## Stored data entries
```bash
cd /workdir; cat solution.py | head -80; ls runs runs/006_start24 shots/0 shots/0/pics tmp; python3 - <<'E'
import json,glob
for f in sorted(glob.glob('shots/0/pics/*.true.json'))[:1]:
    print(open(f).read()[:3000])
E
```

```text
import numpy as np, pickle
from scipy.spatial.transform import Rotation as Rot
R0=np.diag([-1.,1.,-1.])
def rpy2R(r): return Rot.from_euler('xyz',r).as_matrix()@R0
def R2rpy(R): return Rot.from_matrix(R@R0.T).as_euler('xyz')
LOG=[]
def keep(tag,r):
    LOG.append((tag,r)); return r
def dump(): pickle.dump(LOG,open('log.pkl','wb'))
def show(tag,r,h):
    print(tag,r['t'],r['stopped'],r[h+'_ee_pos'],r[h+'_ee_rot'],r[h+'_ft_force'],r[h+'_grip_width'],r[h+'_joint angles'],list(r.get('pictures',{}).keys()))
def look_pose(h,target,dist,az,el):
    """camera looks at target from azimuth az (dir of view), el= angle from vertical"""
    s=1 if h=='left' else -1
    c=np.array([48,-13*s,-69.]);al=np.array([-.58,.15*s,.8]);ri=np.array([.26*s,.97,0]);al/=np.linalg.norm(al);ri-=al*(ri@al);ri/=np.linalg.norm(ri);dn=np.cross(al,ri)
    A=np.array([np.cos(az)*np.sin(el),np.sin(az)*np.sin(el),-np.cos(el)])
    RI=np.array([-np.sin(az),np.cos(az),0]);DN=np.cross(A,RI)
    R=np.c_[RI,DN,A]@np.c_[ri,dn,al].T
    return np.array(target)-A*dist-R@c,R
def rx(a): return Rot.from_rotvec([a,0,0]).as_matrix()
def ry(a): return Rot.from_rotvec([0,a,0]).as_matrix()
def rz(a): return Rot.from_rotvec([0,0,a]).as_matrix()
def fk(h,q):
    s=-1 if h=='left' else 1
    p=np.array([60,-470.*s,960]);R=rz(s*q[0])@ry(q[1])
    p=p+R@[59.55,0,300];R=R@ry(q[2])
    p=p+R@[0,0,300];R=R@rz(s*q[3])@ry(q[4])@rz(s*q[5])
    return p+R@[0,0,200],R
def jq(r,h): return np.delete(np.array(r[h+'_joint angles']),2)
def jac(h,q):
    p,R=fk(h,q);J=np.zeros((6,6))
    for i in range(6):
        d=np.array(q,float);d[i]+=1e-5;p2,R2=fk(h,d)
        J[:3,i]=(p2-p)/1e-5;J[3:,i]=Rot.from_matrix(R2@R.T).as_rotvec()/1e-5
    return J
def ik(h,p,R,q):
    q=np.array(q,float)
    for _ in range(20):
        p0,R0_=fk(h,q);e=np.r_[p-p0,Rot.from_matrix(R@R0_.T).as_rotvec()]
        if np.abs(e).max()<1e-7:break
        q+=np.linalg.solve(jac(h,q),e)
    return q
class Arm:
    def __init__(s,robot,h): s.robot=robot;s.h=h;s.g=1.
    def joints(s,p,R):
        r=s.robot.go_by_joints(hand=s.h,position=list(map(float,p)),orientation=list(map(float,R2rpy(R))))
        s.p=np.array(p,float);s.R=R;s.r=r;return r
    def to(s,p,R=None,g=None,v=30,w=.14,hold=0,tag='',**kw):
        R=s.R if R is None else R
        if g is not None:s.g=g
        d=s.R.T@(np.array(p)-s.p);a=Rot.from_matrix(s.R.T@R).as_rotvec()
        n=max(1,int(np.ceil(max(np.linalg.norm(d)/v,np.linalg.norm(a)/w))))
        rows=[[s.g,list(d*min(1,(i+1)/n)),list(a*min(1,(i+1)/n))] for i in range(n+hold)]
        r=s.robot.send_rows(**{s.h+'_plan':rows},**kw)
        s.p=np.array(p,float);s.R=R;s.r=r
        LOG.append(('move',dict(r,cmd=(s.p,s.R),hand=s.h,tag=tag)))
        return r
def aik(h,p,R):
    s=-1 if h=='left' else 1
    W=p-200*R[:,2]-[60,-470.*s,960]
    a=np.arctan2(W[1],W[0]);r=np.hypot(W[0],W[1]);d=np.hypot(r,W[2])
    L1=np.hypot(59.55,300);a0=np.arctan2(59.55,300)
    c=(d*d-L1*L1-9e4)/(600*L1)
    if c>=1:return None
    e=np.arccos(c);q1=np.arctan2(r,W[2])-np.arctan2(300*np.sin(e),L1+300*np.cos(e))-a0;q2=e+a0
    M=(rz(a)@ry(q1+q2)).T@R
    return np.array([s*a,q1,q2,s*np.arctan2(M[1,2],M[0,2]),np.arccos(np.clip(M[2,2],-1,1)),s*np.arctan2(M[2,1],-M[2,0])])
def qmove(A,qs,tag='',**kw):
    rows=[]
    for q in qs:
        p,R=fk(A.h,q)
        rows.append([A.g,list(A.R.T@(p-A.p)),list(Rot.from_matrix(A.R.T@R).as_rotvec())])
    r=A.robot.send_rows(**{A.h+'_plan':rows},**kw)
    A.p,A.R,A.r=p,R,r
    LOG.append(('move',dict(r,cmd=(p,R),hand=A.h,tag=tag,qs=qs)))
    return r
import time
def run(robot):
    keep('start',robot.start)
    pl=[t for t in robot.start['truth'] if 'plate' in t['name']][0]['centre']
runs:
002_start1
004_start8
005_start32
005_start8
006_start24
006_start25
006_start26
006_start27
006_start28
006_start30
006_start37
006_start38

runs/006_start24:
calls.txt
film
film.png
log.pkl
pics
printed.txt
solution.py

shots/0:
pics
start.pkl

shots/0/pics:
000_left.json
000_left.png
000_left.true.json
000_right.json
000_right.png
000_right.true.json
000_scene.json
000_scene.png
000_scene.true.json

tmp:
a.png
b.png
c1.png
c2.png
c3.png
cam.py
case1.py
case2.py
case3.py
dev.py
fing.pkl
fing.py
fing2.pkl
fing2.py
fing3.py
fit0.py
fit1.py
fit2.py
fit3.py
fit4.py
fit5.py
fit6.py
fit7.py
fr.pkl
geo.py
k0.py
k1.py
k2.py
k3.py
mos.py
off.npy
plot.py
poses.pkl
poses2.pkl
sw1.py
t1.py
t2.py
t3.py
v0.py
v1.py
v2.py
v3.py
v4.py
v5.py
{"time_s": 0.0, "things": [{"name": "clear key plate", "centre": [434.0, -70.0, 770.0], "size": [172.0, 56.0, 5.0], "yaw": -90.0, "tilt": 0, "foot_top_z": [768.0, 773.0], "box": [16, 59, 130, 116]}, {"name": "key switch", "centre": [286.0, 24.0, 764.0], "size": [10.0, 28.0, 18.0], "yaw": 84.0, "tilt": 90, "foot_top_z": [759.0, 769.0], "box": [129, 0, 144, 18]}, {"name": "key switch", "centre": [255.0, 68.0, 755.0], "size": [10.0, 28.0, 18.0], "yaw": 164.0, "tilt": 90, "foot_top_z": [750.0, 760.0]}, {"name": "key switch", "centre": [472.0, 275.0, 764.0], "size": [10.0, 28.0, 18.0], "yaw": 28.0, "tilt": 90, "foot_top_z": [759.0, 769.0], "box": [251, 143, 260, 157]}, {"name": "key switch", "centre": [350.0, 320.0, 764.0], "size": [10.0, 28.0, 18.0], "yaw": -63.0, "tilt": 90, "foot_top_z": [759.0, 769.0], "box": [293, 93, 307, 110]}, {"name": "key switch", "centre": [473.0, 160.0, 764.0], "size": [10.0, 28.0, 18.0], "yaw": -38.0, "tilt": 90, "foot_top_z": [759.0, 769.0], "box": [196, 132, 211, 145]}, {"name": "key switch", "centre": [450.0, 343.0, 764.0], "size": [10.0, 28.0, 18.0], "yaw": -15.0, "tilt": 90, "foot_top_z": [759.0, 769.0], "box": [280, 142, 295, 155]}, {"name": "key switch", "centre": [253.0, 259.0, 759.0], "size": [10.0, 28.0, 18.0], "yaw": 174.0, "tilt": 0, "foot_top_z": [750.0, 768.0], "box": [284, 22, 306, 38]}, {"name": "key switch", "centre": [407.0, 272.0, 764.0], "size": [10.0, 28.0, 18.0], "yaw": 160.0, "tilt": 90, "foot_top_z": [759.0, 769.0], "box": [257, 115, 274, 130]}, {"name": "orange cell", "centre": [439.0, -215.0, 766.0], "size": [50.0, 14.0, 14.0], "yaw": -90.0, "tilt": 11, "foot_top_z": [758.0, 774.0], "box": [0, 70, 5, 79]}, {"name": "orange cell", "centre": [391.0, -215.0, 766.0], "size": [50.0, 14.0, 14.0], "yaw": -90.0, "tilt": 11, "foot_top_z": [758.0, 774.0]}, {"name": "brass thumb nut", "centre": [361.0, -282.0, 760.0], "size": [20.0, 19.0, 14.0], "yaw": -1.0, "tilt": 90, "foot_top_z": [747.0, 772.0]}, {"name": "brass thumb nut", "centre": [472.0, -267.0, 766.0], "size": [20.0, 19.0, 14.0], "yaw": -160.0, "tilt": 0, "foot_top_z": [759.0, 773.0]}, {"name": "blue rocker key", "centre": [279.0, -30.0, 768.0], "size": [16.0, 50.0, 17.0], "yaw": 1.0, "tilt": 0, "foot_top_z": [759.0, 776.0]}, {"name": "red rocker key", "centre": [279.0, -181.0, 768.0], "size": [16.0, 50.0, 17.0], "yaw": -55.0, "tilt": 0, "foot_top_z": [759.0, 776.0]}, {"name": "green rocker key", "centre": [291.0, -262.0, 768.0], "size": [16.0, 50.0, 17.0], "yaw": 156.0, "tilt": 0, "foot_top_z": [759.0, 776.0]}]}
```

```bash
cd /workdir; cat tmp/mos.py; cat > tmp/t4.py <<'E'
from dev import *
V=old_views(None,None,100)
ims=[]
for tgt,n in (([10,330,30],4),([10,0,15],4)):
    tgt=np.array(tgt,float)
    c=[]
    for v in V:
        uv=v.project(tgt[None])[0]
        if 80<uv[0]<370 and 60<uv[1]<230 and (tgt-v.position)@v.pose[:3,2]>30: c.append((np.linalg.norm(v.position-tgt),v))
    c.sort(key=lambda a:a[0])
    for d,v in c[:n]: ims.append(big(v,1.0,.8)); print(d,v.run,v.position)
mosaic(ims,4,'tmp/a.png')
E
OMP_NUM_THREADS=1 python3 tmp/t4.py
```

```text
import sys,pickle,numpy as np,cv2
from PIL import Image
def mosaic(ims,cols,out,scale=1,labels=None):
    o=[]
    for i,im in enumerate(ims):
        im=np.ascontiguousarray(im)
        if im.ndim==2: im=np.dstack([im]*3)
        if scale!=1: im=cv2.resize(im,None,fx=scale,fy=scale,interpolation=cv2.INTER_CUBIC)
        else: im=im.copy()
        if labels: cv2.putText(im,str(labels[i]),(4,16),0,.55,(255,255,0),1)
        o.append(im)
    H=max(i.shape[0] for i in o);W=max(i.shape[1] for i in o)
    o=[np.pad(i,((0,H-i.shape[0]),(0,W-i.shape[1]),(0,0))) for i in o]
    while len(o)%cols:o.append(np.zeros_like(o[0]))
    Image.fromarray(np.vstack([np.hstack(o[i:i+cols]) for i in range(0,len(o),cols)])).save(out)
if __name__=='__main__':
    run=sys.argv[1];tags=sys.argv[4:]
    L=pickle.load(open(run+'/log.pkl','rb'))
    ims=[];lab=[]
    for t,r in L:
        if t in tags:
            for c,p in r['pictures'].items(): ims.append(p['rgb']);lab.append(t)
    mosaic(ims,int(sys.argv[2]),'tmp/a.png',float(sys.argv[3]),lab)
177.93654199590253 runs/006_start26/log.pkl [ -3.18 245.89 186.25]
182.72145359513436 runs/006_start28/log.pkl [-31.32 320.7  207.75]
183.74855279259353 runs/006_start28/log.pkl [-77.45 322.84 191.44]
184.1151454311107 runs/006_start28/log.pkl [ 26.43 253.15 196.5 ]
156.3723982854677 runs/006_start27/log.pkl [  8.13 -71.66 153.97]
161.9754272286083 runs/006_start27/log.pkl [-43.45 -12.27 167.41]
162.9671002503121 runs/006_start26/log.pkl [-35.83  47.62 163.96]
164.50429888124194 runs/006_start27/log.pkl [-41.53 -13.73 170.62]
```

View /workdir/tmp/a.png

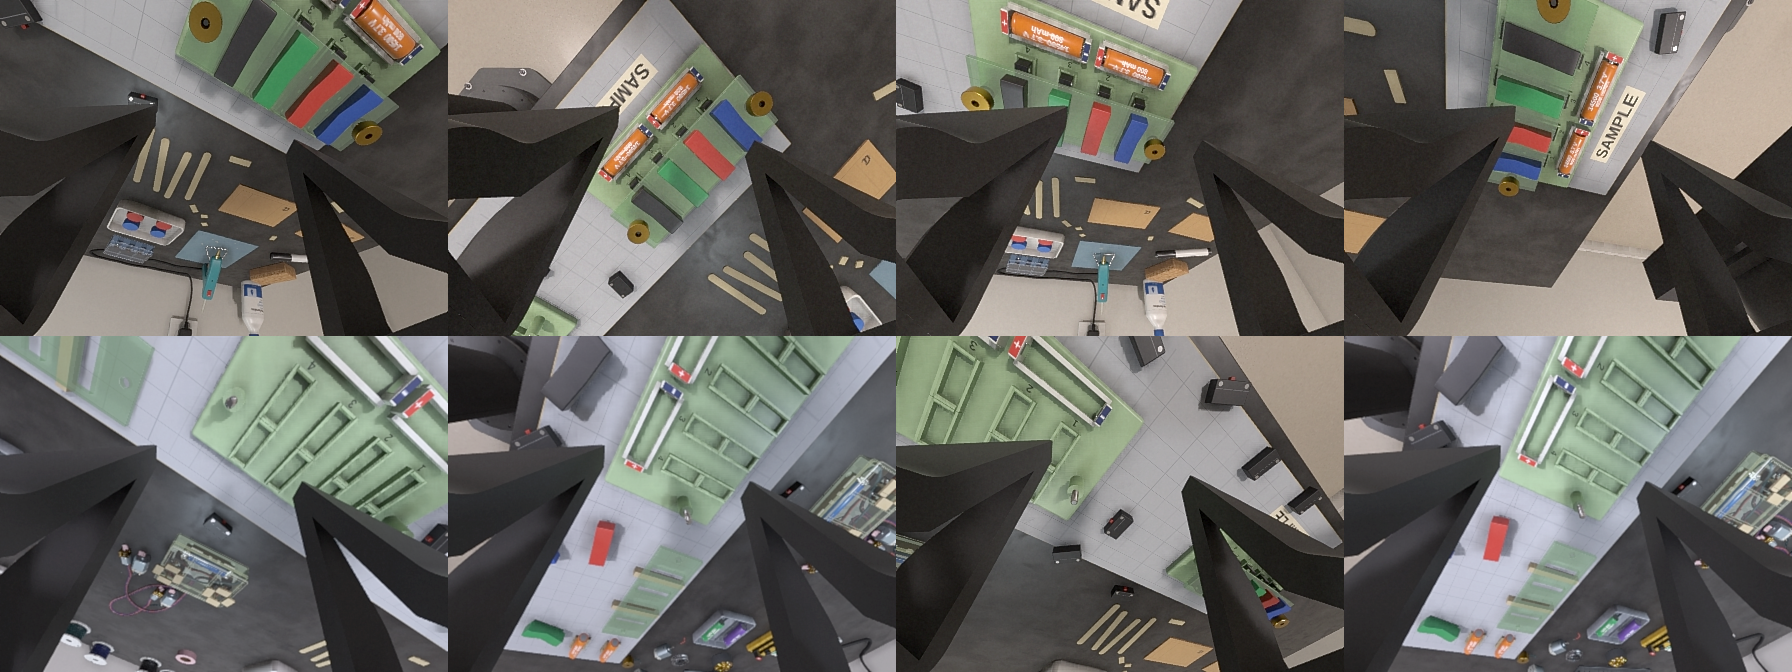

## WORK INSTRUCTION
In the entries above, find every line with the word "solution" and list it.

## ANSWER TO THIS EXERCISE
cd /workdir; cat solution.py | head -80; ls runs runs/006_start24 shots/0 shots/0/pics tmp; python3 - <<'E'
solution.py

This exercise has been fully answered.